Industry analysts have noted that the situation at Uber is a microcosm of a larger issue. According to a recent report from the McKinsey Global Institute, only about 10 percent of companies that have deployed AI at scale report substantial revenue growth from the technology. Many firms are still in the experimental phase, investing heavily in AI infrastructure without a clear path to monetization. For Uber, which operates on thin margins in a highly competitive industry, the pressure to show returns is particularly intense.
Macdonald's interview also touched on the broader shift in how tech companies evaluate AI spending. Historically, R&D investments were seen as long-term bets, with success measured over years rather than quarters. But the current AI gold rush has created an expectation of rapid returns, leading to what some observers call "AI fatigue." As the hype cycle matures, executives are demanding more rigorous accounting of costs and benefits. "We need to start having those conversations internally," Macdonald said, referring to the need to link token consumption to feature delivery.
The implications extend beyond Uber. If one of the world's largest ride-hailing companies is questioning the value of AI spending, it may signal a broader recalibration across Silicon Valley. Venture capital funding for AI startups has already slowed from peak levels in 2024, and public market investors are increasingly scrutinizing AI-related expenditures. Companies like Microsoft and Alphabet have also faced pressure to justify their AI spending, particularly as their cloud businesses face margin compression.
Despite these concerns, Uber remains committed to AI as a long-term strategy. Macdonald emphasized that the company is not abandoning its AI efforts, but rather seeking a more disciplined approach. "We want to make sure that every dollar spent on AI is driving real value for our customers and our business," he said. This sentiment is likely to resonate with other tech leaders who are grappling with similar challenges.
In the meantime, Uber is experimenting with ways to better track the impact of AI. The company is developing internal dashboards that correlate token usage with specific feature releases and customer satisfaction metrics. It is also exploring partnerships with AI vendors to negotiate more favorable token pricing. Additionally, Uber is investing in fine-tuning smaller, specialized models that may be more cost-effective than relying on large, general-purpose LLMs.
The broader context of Macdonald's comments includes the ongoing debate about AI and employment. By hiring fewer humans to offset AI costs, Uber is participating in a trend that has raised alarm among labor advocates. A 2025 study by the Oxford Internet Institute found that companies adopting AI at scale have reduced their workforce growth by an average of 3 percent annually. For Uber, which employs over 30,000 full-time workers and millions of gig workers, these trade-offs are politically and operationally sensitive.
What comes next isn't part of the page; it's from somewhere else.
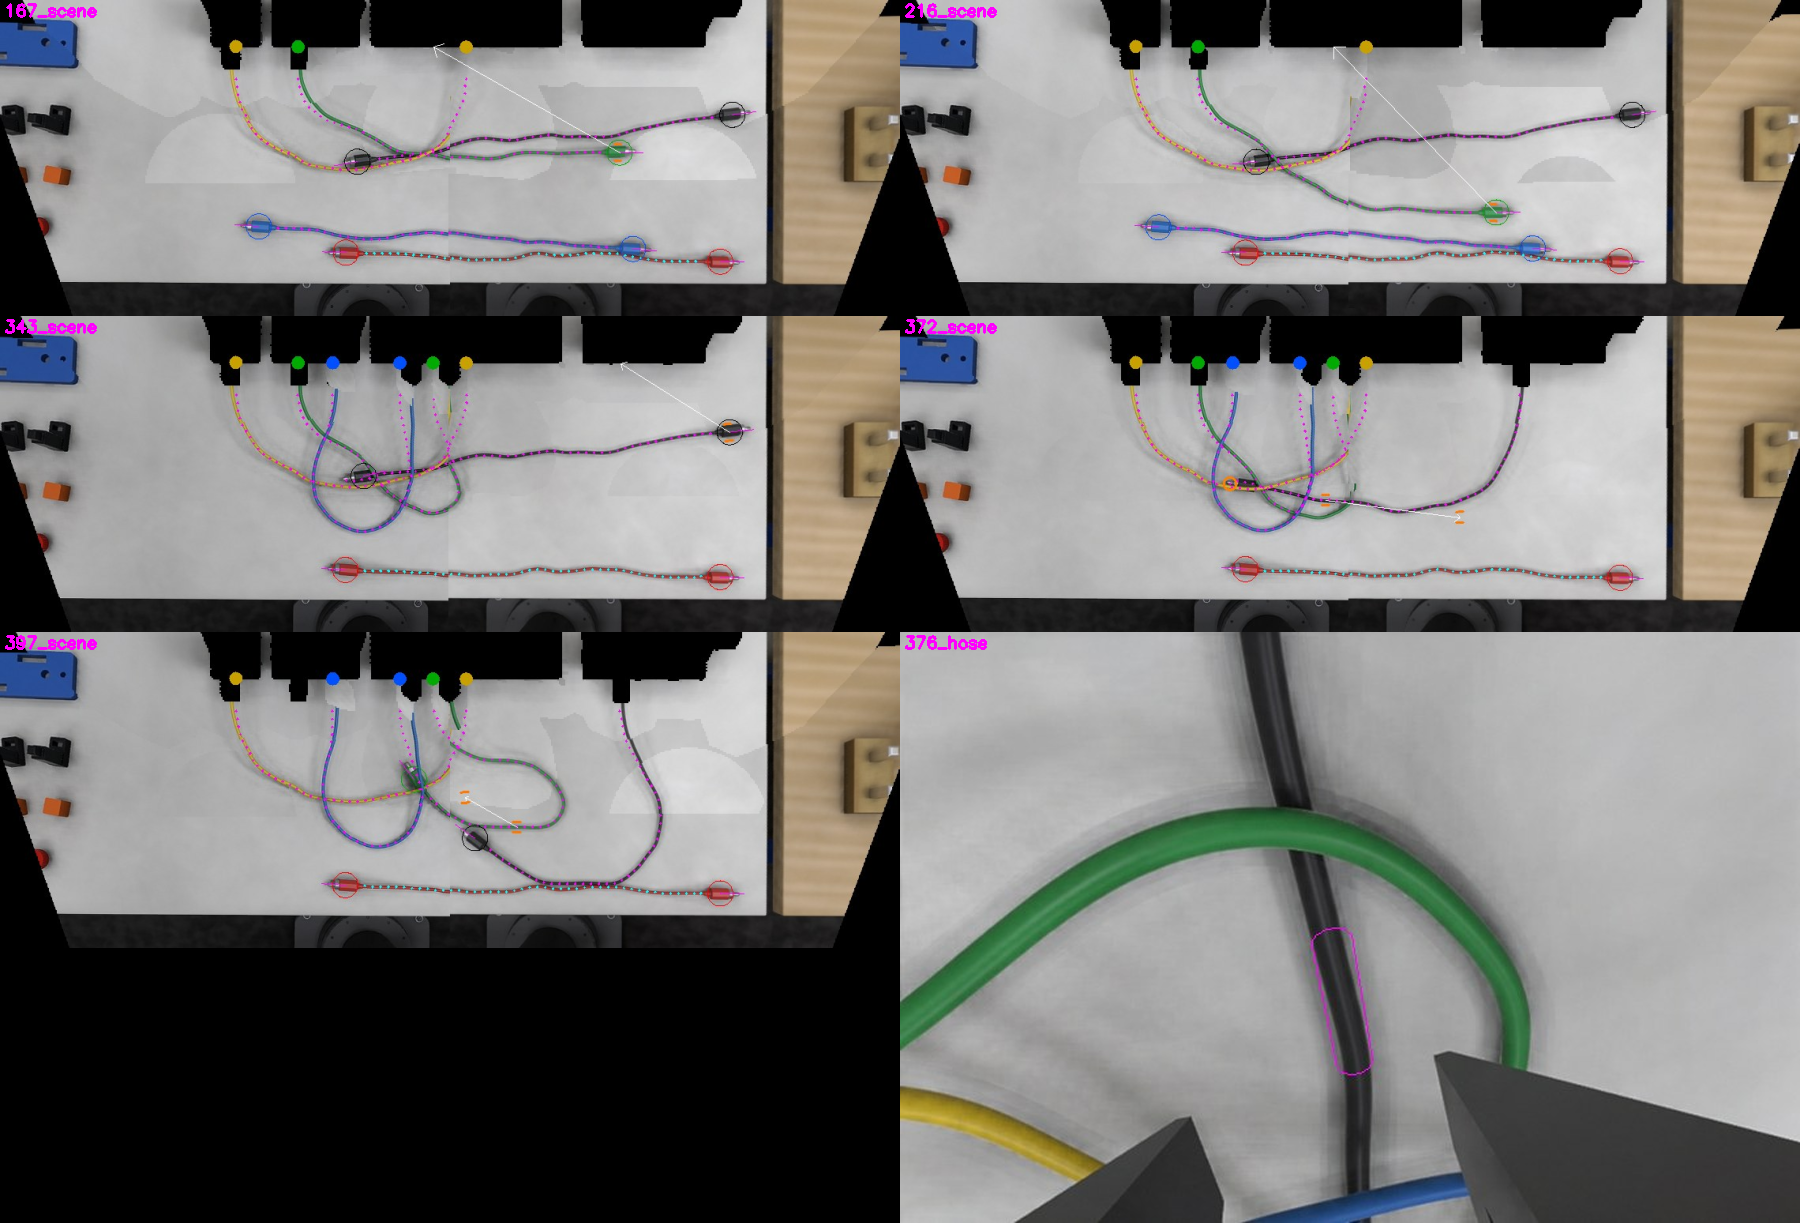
As the industry moves forward, the question of AI's return on investment will only become more pressing. Uber's experience suggests that even companies with deep pockets and extensive AI expertise are struggling to connect the dots between spending and outcomes. The next few quarters will be critical as Uber and its peers attempt to bridge this gap. If they succeed, the AI boom may justify its enormous costs; if not, the industry may face a reckoning.